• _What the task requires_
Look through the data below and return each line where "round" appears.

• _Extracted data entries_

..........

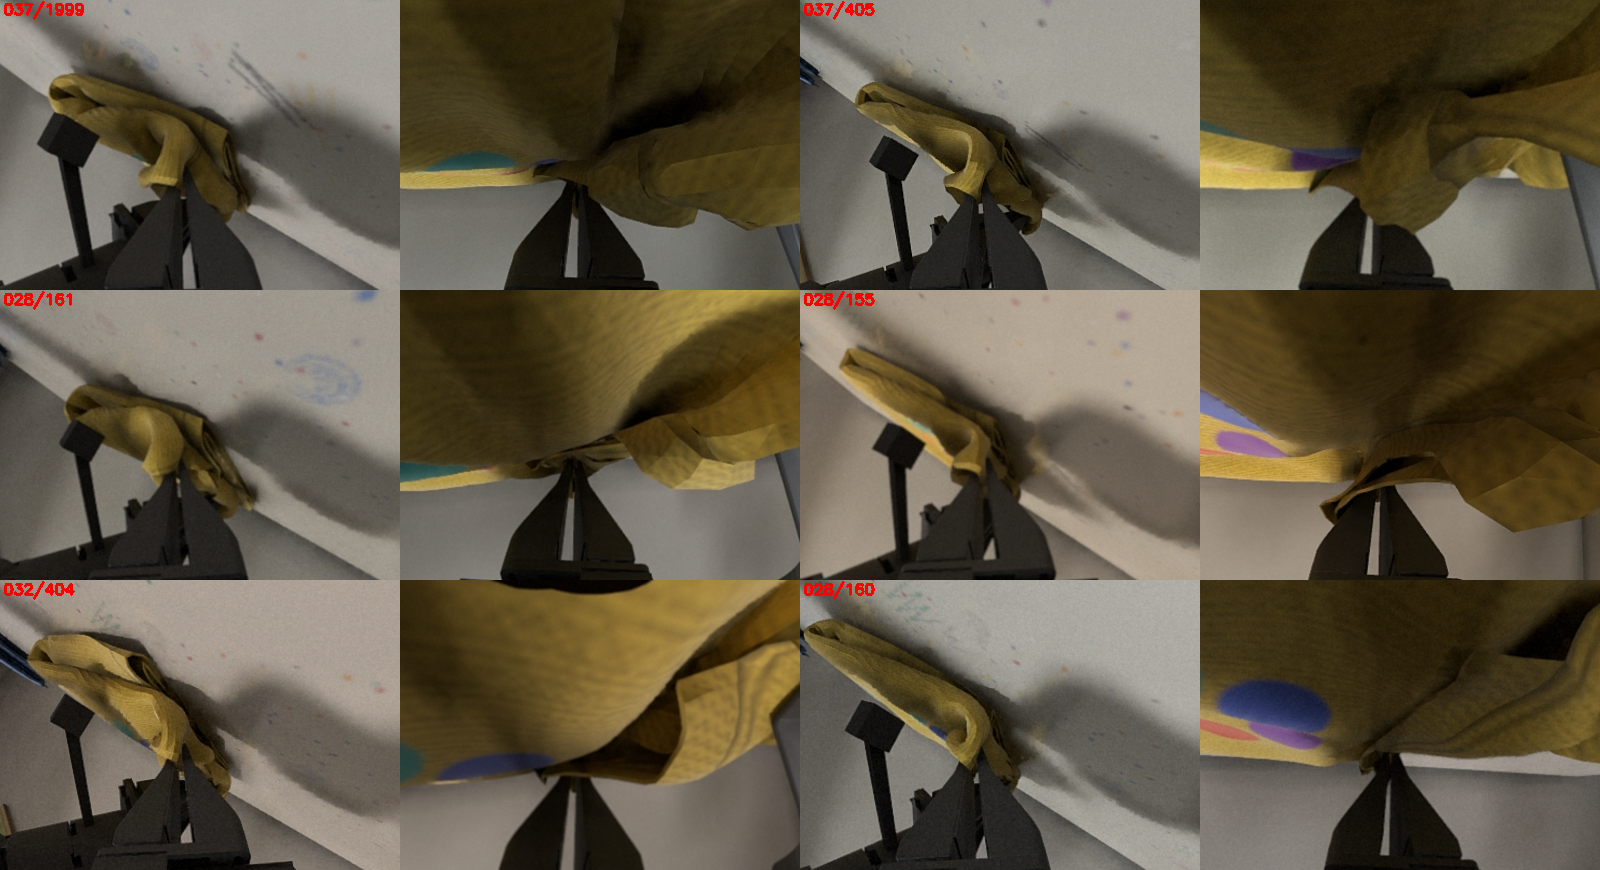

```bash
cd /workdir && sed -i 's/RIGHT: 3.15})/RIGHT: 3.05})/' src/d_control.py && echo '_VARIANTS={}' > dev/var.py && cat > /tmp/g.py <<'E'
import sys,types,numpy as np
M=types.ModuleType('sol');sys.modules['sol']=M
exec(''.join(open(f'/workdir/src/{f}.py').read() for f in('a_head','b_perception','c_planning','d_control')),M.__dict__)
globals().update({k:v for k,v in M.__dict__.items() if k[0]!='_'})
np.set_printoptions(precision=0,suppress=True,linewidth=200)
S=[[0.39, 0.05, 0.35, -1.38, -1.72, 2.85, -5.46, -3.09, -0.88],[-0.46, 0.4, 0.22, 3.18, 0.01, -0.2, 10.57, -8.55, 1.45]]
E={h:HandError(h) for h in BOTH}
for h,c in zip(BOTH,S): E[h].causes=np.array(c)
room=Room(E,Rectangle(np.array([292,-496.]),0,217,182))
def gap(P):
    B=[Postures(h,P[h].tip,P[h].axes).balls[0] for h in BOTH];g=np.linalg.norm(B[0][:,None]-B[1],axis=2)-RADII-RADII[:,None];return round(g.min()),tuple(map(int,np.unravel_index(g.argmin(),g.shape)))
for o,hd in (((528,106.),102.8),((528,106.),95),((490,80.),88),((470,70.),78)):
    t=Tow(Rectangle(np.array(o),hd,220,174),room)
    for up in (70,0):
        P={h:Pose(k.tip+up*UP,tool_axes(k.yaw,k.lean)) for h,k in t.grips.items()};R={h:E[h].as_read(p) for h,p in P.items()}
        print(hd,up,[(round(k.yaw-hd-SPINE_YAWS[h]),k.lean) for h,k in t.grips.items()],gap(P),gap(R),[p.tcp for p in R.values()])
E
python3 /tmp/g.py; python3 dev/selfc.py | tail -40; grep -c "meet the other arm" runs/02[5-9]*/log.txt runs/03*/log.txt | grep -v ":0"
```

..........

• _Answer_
    B=[Postures(h,P[h].tip,P[h].axes).balls[0] for h in BOTH];g=np.linalg.norm(B[0][:,None]-B[1],axis=2)-RADII-RADII[:,None];return round(g.min()),tuple(map(int,np.unravel_index(g.argmin(),g.shape)))
        print(hd,up,[(round(k.yaw-hd-SPINE_YAWS[h]),k.lean) for h,k in t.grips.items()],gap(P),gap(R),[p.tcp for p in R.values()])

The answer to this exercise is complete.